IMG_0030We’ve been utterly resuscitated by Steve’s parents’ nearly month-long visit. We were in need of extra hands, energy, company, familiarity. And they showed up with all of that in large and generous doses.

Showing them around our lives here has been meaningful to me. Joanie had visited in 2004, when we lived here previously, but Bill had never been. Taking them to the Souq, the Grand Mosque, our favorite carpet store, our favorite restaurants (Café Lilou, Monsoon, Copper Chimney, CoCo’s), and also showing them the everyday—the base, the kids’ school, the mall, the grocery store—all of it added up to a feeling of being seen here.

Something important happens when you are far away from “home” and familiar faces show up to witness you in your new life. Like you are visible once again.

We also struck out on a little adventure together and spent three days in Dubai. Just a quick one-hour flight—which is about all I can handle at this point in my pregnancy—and we were in another country. We sat on the beach and played in the sand, floated in the pool, ordered room service, and went to the aquarium. I even braved the “torrents” and “rapids” at the water park. Seven months pregnant, bouncing around in an innertube. Not spectacular. But very, very fun. Luke saying to me the whole time, “This is a wild ride, Mommy. A wild ride.”

I still can’t believe they let very pregnant women and small children, almost babies, on that wild ride, but we all made it out. Whooping and woo-hooing like only Americans can do.

As adventurous as I felt on the rapids, the highlight of the last month, for me, was visiting the Grand Mosque with Steve’s parents and seeing “Fatima” again after 8 years. She was the young woman—just 19 then—that took me on the tour of the Grand Mosque that I later wrote about in chapter 16 (“dying”) ofFound Art.
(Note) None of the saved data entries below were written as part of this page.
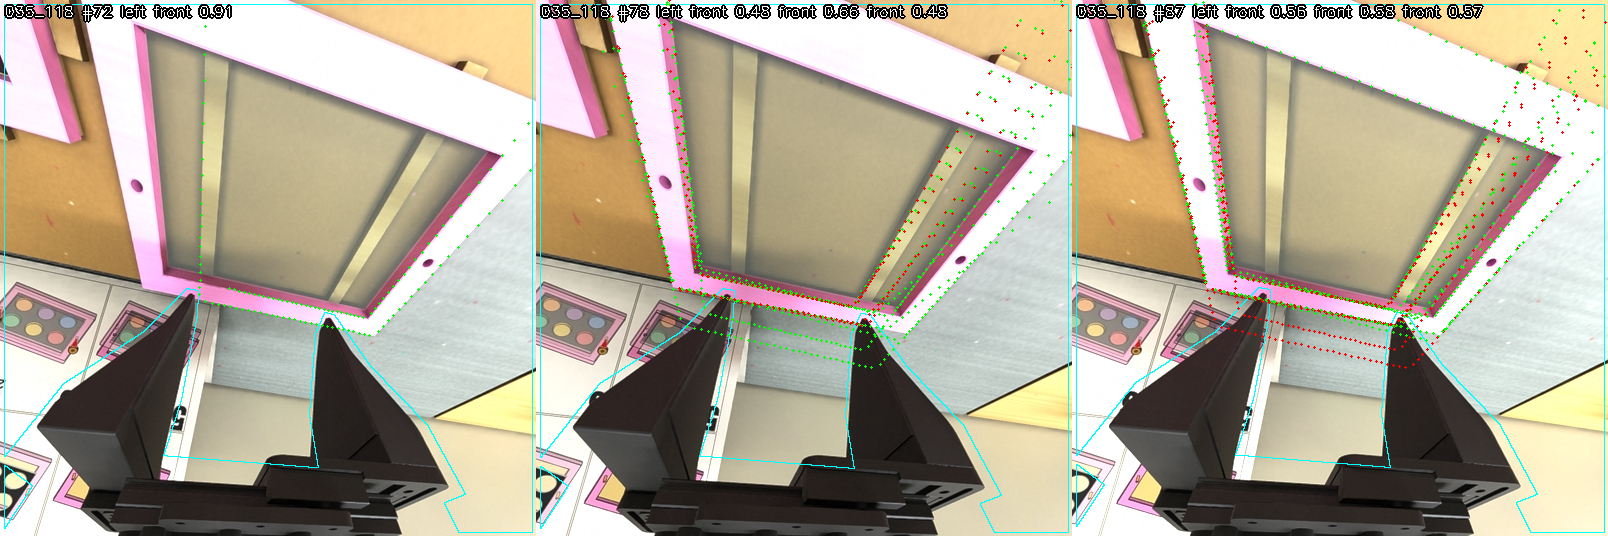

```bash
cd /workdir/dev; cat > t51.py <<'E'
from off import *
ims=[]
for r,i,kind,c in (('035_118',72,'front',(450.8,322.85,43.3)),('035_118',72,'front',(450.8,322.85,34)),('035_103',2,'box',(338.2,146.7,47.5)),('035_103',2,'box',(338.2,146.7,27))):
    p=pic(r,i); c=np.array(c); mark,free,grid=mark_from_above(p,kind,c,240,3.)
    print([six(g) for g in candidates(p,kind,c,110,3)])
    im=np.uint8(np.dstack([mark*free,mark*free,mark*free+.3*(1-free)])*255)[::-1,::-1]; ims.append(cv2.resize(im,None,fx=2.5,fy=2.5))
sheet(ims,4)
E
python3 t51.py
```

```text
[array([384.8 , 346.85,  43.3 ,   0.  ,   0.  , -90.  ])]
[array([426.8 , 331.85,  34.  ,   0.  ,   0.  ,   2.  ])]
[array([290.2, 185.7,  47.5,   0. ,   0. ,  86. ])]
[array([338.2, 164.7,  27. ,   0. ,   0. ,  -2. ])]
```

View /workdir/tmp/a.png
Something in our interaction back then forced me to look at the whole concept of desire as it related to my spiritual life.

When I walked into the mosque all these years later, I recognized her practically immediately even with everything covered except her eyes. Still so petite and such big brown eyes. The tour hadn’t changed much at all in eight years, but I listened to her as if I had never heard any of it before. I couldn’t believe I was back in that beautiful place, with her, after what feels like a lifetime later.

We stood in the upper level, the woman’s prayer hall, overlooking the main prayer hall, as the Muezzin offered the call to prayer. The first time I had ever been inside a mosque during the call to prayer. Standing there in a black abaya and head scarf, it was like we were in another world.

My mother-in-law told Fatima about my book, and Fatima gave me her email address. I’ll have to take her a copy someday soon and tell her what she has meant to me. Maybe we will go to coffee and talk spirituality. Maybe we’ll talk marriage as she is considering a proposal right now. Maybe we’ll just talk about what it means to be a woman in this world. I’d like to think I will see her again.

When we left the mosque, she kissed me on each cheek and asked me to pray for her. In Islam, it is believed that a pregnant woman’s prayers are twice as likely to be heard by Allah. I said I would pray, and she padded off—in her black socks—back into the Mosque. I tucked away the neon green sticky note with her email address on it. I say a prayer for her when I see it. And I smile to myself at the wild, winding ride that is life.